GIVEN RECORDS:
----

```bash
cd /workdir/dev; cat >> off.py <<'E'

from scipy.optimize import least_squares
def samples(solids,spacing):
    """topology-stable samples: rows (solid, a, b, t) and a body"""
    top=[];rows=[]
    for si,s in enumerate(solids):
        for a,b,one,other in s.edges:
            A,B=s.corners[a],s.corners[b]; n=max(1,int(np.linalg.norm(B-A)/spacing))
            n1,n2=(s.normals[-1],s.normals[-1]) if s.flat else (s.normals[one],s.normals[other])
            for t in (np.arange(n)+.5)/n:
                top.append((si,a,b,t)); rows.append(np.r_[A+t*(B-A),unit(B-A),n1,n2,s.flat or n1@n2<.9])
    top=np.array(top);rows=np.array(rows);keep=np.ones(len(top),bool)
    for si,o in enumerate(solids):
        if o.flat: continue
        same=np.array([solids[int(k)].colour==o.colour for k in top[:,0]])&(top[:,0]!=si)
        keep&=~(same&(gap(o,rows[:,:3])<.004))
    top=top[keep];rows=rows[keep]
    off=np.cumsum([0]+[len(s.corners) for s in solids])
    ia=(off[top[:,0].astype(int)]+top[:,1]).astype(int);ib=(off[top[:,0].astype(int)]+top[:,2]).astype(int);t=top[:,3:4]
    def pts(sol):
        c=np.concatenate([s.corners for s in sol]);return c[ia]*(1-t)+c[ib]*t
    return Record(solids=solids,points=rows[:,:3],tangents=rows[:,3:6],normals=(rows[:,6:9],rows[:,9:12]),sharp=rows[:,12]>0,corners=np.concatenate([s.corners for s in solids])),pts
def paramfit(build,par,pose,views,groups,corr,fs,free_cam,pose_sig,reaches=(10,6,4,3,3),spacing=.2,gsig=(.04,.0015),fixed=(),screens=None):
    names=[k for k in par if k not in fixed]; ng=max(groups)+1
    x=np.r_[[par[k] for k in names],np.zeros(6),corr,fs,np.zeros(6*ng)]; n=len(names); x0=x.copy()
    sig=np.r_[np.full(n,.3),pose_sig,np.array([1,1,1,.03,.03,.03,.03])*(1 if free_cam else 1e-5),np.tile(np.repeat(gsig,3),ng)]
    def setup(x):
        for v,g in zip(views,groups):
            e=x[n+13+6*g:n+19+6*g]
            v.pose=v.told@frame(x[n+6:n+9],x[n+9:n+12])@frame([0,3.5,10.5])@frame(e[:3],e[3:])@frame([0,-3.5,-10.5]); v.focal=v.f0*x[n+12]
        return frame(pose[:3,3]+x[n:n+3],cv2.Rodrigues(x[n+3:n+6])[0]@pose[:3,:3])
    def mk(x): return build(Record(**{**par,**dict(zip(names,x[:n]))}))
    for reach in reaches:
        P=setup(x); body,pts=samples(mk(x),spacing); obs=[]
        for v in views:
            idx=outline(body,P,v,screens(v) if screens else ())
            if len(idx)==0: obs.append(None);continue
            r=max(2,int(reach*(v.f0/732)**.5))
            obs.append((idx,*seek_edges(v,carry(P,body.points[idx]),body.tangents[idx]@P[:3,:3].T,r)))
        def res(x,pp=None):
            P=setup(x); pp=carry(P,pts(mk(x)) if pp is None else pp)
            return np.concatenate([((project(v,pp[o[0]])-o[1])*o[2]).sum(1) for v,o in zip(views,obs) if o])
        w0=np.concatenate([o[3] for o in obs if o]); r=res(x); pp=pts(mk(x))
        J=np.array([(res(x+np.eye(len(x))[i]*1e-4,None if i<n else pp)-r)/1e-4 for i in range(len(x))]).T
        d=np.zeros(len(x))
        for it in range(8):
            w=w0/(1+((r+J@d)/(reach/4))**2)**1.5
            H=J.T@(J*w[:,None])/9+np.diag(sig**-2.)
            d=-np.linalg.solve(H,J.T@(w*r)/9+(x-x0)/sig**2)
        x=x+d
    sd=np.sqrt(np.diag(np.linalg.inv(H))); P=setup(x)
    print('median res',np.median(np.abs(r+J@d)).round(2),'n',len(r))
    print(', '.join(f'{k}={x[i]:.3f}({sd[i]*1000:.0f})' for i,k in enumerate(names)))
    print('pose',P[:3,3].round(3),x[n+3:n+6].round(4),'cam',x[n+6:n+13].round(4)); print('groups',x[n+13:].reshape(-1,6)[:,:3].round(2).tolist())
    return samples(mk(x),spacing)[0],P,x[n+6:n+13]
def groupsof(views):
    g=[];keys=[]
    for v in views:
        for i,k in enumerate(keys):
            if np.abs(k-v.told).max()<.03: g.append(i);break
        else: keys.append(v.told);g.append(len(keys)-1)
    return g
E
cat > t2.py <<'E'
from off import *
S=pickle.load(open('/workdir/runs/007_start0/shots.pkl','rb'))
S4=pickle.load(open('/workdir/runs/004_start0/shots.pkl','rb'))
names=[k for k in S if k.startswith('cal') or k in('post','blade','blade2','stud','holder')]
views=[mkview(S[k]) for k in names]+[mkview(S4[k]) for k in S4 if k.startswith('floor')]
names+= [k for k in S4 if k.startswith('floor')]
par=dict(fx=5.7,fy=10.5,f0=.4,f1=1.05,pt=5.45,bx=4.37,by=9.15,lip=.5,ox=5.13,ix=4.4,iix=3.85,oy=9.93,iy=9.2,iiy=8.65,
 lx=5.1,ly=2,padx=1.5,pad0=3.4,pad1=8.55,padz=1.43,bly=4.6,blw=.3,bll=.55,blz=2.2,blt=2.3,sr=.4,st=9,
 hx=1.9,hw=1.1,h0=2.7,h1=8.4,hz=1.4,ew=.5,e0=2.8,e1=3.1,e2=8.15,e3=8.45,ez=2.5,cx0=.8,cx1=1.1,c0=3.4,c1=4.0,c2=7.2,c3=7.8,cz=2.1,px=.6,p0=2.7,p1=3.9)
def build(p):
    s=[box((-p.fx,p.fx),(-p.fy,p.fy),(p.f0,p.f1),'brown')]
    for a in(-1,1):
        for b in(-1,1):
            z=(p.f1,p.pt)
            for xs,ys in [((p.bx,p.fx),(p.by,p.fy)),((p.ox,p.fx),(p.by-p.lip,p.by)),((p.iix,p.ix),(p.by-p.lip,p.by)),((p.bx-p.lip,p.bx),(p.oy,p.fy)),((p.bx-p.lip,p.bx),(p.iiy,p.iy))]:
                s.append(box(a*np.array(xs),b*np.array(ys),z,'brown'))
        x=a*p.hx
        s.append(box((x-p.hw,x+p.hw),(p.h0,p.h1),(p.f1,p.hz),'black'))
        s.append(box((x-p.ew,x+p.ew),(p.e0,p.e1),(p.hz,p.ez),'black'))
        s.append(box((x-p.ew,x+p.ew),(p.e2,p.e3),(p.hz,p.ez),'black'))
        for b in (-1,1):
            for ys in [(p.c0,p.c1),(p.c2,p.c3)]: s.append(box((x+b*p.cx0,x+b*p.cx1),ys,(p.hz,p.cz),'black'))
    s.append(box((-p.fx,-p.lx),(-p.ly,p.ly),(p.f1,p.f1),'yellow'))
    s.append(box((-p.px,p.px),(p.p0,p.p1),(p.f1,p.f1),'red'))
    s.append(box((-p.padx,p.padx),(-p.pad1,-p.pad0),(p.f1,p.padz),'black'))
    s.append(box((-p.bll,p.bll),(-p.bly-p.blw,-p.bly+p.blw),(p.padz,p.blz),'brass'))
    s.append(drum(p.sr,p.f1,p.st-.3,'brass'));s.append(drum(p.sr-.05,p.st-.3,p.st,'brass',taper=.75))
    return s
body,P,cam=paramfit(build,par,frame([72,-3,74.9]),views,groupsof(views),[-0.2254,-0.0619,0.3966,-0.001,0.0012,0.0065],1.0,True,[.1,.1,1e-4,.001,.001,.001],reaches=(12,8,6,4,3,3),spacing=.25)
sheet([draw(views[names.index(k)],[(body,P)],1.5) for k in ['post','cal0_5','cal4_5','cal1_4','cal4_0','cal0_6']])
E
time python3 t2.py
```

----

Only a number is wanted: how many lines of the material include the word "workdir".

3